Netflix, Hulu win New Jersey case seeking fees designed for cable TV providers

Jane r roth judge jane r roth

Jane R. Roth | ballotpedia.org

PHILADELPHIA (Legal Newsline) - The U.S. Court of Appeals for the Third Circuit has joined other appellate courts in rejecting the idea streaming providers like Netflix and Hulu must pay franchise fees originally designed to be imposed on cable TV companies.

The fees compensate municipalities for use of their land to place cables, but courts around the country have rejected the notion streaming services need to pay them. The Third Circuit's Feb. 29 decision represents a loss for New Jersey municipalities Longport and Irvington and their lawyers at Carella Byrne and Kessler Topaz.

The Third Circuit found the state's Cable Television Act creates no cause of action for the litigation and that enforcing the fees is the job of state regulators.

"To find a right of action for the municipalities would mean the (Board of Public Utilities) would no longer hold all enforcement authority," Judge Jane Richards Roth wrote.

"Because this would change the plain meaning of the CTA, we find no constitutional basis for finding a private right of action for municipalities.
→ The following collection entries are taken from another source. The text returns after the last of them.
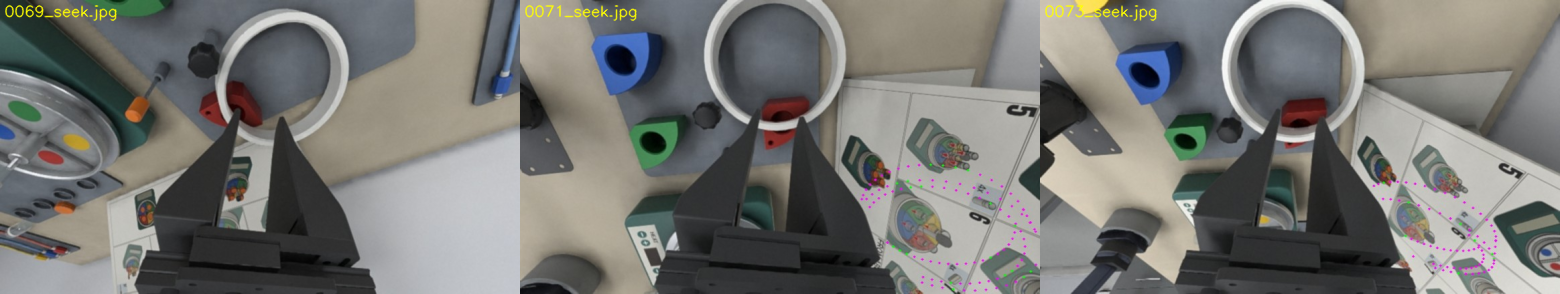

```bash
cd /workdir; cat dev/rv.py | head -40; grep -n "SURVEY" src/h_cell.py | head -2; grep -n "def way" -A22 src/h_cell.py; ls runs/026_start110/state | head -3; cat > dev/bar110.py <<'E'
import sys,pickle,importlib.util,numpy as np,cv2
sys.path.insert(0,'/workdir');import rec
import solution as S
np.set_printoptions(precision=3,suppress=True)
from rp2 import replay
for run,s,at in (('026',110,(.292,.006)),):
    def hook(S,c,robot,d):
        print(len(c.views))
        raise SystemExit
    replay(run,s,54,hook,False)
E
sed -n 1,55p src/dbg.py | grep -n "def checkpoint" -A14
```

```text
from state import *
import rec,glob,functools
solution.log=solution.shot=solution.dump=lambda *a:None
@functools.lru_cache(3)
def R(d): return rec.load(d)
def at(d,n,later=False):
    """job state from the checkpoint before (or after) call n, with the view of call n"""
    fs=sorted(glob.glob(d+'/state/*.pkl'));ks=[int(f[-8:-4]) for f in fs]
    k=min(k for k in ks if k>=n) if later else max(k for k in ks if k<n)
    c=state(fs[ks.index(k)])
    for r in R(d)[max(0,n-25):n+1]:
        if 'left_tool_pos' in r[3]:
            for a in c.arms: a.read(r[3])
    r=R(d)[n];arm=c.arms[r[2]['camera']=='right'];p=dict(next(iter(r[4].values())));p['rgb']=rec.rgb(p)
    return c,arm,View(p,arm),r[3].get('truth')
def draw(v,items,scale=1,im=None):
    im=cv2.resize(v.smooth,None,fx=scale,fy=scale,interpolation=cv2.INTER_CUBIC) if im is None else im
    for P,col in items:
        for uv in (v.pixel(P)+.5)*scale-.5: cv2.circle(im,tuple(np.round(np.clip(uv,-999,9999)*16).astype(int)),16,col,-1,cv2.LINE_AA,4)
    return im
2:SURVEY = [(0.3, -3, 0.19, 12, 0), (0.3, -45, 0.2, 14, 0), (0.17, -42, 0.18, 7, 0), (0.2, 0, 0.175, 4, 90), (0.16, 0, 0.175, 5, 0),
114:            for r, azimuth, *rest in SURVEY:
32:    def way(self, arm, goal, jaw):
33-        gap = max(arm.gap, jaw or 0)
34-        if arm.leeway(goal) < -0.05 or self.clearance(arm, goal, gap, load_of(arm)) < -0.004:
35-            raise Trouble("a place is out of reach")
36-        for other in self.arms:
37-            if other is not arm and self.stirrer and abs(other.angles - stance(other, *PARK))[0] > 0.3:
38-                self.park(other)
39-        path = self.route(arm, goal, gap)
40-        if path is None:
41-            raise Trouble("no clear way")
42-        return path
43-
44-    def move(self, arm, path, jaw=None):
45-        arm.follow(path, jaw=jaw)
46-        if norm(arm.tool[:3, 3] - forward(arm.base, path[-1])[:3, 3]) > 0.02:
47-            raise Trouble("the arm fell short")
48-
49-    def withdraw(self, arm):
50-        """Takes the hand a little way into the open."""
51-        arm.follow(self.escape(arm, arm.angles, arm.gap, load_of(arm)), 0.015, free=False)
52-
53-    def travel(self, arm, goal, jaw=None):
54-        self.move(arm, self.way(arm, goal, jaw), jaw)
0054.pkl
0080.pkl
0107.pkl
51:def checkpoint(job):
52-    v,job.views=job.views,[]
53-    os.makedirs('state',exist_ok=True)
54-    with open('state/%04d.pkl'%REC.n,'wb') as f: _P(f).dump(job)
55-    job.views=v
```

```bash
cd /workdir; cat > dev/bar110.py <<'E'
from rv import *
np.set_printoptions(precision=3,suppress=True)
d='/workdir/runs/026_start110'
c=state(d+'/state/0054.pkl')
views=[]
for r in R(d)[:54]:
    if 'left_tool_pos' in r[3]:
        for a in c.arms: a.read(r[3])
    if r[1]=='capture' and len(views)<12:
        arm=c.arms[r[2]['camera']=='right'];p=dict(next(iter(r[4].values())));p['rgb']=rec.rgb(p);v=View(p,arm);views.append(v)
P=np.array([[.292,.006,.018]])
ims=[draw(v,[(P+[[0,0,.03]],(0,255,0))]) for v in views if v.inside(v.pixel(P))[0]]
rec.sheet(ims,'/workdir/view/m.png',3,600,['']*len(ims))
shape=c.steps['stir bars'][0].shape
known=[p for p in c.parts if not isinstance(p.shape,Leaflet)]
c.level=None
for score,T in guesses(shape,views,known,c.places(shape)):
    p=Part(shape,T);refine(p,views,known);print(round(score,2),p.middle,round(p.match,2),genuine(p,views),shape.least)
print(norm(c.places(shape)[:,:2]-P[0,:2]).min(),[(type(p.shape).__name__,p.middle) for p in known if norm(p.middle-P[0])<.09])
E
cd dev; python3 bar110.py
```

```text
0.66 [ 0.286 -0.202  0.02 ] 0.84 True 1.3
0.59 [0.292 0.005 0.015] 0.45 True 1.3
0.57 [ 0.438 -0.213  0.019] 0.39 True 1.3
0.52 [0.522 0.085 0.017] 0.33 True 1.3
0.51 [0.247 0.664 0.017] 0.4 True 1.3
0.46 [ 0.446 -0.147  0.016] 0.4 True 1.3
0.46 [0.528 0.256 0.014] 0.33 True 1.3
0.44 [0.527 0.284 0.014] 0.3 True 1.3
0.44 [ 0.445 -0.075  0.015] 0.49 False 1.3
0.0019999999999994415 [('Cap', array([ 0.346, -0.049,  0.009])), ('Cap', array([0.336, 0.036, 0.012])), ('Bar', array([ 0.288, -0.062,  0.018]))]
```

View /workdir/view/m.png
To find otherwise would conflict with the CTA."

The Seventh Circuit in Chicago reached a similar conclusion in October and adds to a string of losses by private lawyers - some of whom are heavy contributors to state and local political campaigns - who convinced government officials to hire them on contingency fees.

“If phone calls over landline cables, electricity over wires, and gas routed through pipes are not trespasses on the City’s land— and they are not—neither are the electrons that carry movies and other videos,” Seventh Circuit Judge Frank Easterbrook wrote in an Oct. 13 decision.

The Eighth Circuit has also rejected an Arkansas case, and a California state court of appeal on Feb. 22 ruled against a city there.